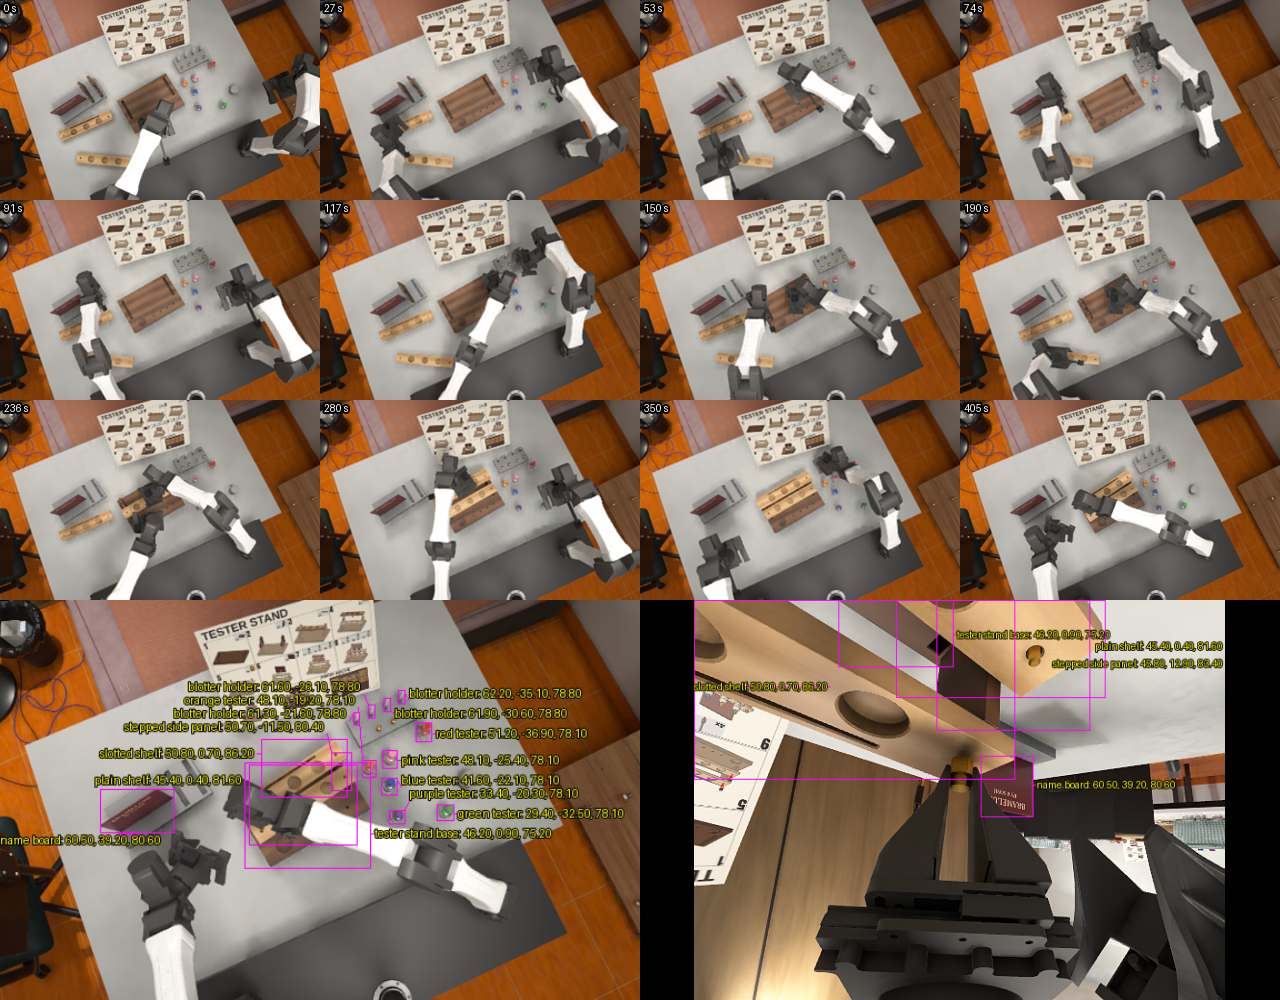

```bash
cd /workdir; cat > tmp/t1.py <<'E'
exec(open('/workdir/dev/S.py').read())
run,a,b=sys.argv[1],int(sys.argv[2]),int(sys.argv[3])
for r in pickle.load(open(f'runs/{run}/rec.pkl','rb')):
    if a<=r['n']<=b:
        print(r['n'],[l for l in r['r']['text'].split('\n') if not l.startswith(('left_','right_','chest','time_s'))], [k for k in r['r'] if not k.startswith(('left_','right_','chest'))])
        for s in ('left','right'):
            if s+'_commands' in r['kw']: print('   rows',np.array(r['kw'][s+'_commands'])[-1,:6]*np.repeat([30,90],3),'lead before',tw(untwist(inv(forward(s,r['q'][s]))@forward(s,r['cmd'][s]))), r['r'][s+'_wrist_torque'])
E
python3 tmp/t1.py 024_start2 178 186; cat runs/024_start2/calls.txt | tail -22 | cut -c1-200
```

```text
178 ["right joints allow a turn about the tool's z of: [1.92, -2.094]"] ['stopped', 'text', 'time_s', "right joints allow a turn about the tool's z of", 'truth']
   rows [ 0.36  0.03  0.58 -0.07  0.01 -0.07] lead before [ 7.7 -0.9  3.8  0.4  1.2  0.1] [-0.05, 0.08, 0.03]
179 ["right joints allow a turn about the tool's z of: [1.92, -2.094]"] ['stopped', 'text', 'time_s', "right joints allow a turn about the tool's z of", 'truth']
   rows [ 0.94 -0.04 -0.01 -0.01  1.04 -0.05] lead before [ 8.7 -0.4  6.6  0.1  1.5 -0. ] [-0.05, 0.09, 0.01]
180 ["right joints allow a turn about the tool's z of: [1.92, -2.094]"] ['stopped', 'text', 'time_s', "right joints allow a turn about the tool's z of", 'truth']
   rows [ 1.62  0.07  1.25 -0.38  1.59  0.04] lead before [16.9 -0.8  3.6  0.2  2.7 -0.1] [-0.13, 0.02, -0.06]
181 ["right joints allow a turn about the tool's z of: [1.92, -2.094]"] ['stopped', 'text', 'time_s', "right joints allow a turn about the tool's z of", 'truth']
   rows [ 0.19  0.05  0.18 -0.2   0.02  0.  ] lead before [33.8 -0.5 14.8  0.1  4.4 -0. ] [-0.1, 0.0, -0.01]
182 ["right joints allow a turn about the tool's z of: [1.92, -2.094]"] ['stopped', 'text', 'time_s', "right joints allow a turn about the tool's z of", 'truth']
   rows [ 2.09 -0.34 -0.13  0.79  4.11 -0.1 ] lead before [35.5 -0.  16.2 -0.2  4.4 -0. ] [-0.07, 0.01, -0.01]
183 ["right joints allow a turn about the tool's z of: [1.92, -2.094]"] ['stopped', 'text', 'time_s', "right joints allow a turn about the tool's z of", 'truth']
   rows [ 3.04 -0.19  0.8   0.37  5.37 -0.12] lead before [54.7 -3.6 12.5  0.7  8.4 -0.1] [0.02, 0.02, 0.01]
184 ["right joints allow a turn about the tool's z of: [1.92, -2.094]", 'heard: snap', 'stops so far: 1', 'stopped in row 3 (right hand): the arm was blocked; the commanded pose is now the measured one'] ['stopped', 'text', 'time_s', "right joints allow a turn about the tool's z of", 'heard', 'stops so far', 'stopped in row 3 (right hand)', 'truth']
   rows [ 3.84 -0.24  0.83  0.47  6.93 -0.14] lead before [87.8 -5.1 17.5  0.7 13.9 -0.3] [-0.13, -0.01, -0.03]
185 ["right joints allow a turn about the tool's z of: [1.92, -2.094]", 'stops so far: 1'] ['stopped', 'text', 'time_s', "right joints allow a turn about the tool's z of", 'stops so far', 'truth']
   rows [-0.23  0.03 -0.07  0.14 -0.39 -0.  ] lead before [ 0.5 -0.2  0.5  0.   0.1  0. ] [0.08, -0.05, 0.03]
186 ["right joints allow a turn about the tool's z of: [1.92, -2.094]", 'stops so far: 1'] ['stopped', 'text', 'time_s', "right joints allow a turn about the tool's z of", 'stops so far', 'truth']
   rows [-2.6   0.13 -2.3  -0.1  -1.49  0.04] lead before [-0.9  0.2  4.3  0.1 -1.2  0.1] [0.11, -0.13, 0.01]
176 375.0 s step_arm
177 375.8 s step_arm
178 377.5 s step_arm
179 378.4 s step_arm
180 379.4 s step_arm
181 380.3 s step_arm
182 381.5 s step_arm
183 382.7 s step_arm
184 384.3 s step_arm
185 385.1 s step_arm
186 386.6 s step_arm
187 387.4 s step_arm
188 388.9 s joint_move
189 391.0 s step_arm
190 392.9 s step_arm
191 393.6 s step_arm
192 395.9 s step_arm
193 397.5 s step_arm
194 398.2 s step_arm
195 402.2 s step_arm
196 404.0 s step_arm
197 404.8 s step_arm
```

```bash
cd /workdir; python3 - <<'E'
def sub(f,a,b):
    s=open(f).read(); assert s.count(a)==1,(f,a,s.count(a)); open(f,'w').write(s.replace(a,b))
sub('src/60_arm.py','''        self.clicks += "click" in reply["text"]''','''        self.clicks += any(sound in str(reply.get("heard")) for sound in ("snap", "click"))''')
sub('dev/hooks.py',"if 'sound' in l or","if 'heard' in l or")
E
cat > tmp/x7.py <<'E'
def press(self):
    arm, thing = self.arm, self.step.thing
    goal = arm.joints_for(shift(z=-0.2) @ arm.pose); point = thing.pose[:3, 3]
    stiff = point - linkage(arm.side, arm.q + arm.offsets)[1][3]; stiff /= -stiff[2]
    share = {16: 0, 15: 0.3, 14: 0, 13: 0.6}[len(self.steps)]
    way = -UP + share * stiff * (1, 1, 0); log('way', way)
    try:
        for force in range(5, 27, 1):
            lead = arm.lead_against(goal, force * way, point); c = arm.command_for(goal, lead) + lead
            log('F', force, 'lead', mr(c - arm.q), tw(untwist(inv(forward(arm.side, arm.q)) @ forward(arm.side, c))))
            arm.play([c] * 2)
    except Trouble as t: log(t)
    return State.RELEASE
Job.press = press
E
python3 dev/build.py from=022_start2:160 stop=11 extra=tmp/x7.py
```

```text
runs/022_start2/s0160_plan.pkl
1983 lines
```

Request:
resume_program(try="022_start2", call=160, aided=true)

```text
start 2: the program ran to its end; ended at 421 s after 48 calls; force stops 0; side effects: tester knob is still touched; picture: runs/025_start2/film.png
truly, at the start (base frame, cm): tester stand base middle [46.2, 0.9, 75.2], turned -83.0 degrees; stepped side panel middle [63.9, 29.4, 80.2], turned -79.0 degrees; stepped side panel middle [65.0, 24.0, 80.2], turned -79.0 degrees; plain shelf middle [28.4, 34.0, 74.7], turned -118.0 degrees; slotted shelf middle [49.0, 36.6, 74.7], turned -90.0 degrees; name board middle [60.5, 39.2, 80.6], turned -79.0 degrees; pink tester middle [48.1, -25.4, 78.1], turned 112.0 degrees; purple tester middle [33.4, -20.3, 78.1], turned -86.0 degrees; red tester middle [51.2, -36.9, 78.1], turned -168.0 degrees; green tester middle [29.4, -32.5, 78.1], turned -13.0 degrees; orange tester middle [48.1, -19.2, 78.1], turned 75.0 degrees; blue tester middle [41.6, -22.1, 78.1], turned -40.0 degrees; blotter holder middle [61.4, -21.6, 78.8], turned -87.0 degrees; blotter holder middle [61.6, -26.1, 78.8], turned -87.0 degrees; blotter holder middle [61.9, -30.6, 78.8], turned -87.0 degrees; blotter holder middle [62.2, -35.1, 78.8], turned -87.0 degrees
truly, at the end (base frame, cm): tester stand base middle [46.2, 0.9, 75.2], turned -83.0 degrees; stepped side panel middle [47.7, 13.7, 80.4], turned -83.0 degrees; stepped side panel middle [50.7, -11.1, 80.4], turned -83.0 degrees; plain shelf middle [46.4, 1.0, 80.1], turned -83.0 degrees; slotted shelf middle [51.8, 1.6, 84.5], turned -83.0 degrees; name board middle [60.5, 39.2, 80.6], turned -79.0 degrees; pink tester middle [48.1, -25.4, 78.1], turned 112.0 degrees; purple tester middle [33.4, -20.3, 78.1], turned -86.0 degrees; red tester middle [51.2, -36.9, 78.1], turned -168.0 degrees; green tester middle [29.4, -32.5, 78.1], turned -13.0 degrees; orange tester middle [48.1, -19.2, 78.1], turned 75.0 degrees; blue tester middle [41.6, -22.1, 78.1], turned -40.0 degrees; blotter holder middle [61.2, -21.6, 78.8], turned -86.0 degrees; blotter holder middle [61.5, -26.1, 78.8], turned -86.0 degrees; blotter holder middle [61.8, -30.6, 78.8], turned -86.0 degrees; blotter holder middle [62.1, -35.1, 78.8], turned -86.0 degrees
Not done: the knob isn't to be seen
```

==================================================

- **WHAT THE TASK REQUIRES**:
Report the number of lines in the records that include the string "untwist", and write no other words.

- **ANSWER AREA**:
2